Metawork, nobody is capable but all participate grudgingly


This article is a translation/paraphrase of Professor Gunter Dueck's original post titled DD265: Metawork – keiner kann’s, aber alle machen ärgerlich mit (Mai 2016). Professor Dueck's philosophy resonates with me, so I'd like to make his thoughts available to a wider audience. Bear with my Gerlish. Remarks in brackets aren't part of the original text and are either my comment, extension or explanation. Here we go:

Metawork is your own effort to organize work (your's and other's), not performing the actual effort. It is about coordinating your contributions, more often than not, across multiple projects. This includes managing decisions (through eMail) and the communicate with all stakeholders. E.g. you can use efficient (Dueck used the word "fertile", but I'm not sure if that has the same resonance in English) meetings to establish the approach how to structure and execute working together. Over time a corporate culture emerges where a common good metawork forms the enabler for efficient execution of the core work (we'll learn another term for this just below).

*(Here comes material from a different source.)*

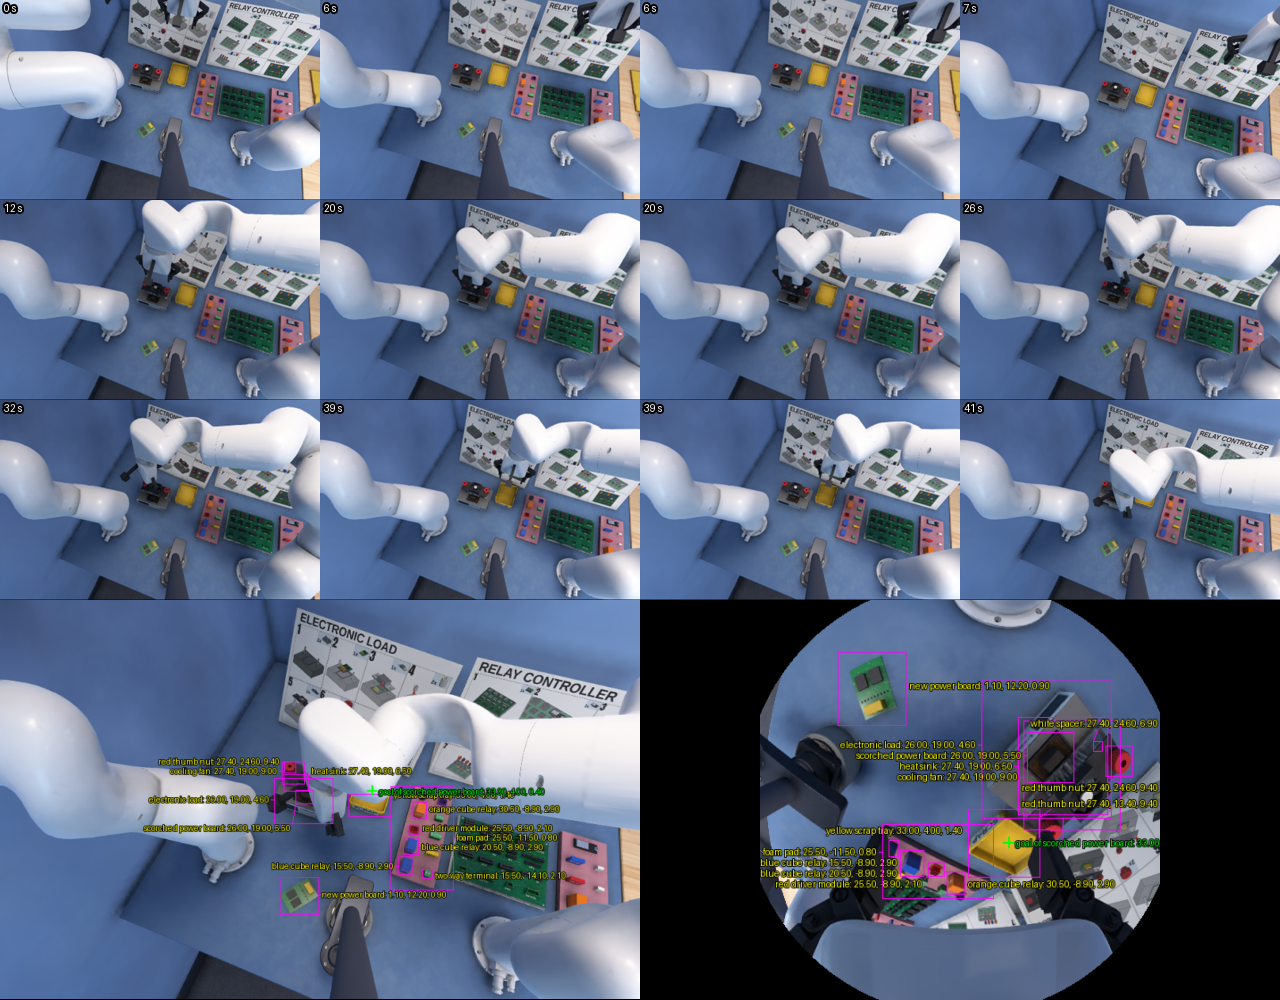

In reality, however, there are quarrels in meetings, about who does what. Conflicts surface, everyone speaks their minds unfiltered, meetings drag on and on. People get a grudge and are annoyed and are left with the feeling to have wasted valuable time, they won't get back. Dueck checked the web, what it has to say about metawork. His favorite place is the the Urban Dictionary  where ordinary people contribute to difficult definitions and provide lots of suggestions. The best of them are the odd ones.

You rant online to be overburdened with unproductive responsibilities, unable to get anything done. People share that in a development project staffed with eight people only two of them code. The rest warms seats in the meeting room and is first in line for promotion if the project is successful. What a mess!

Hmmm. So your own work is productive, anything else a distraction. Not thinking about what your project members see as their "productive work". An example: If the developers miss a deadline, it generates a lot of distraction for the rest of the team. "Everything would be perfect if the coders would work properly! We have to integrate into SAP, everybody is waiting. What a cluster f**k (that's the closest cultural equivalent to "Supergau" I could think of)" - The two developers retort: "You could have contributed code, instead of babbling in all that meeting, we would be done by now"

This a clear indicator, Dueck sees in all corporations, that the different project members have no understanding of the tasks of their fellow members. If they do know them, they doubt the importance or usefulness. One's own work is important, anything else is a distraction. Others only interrupt. Then they quarrel in in meetings

  Why oh why? All are well trained for their own tasks and complete them quite well. However roughly none have been educated on metawork: how to get organized and collaborate. They do some of it every day, limping along without having or wanting to learn about it. It never had been a topic. They bitch the whole day about the drag of metawork without being able to fully grasp it, lacking a word for it, not aware of the term metawork. Managers and project leaders follow the prevalent methodologies and press forward. More often than not, they aren't aware of metawork. The manage or lead as "their own work", but hardly spend a thought on the work as a whole

Even when managers would know how to coordinate well and fuse the parts to a whole, how to deal with unknowns and avoid conflict - it falls short when their reports have no clue what is metawork?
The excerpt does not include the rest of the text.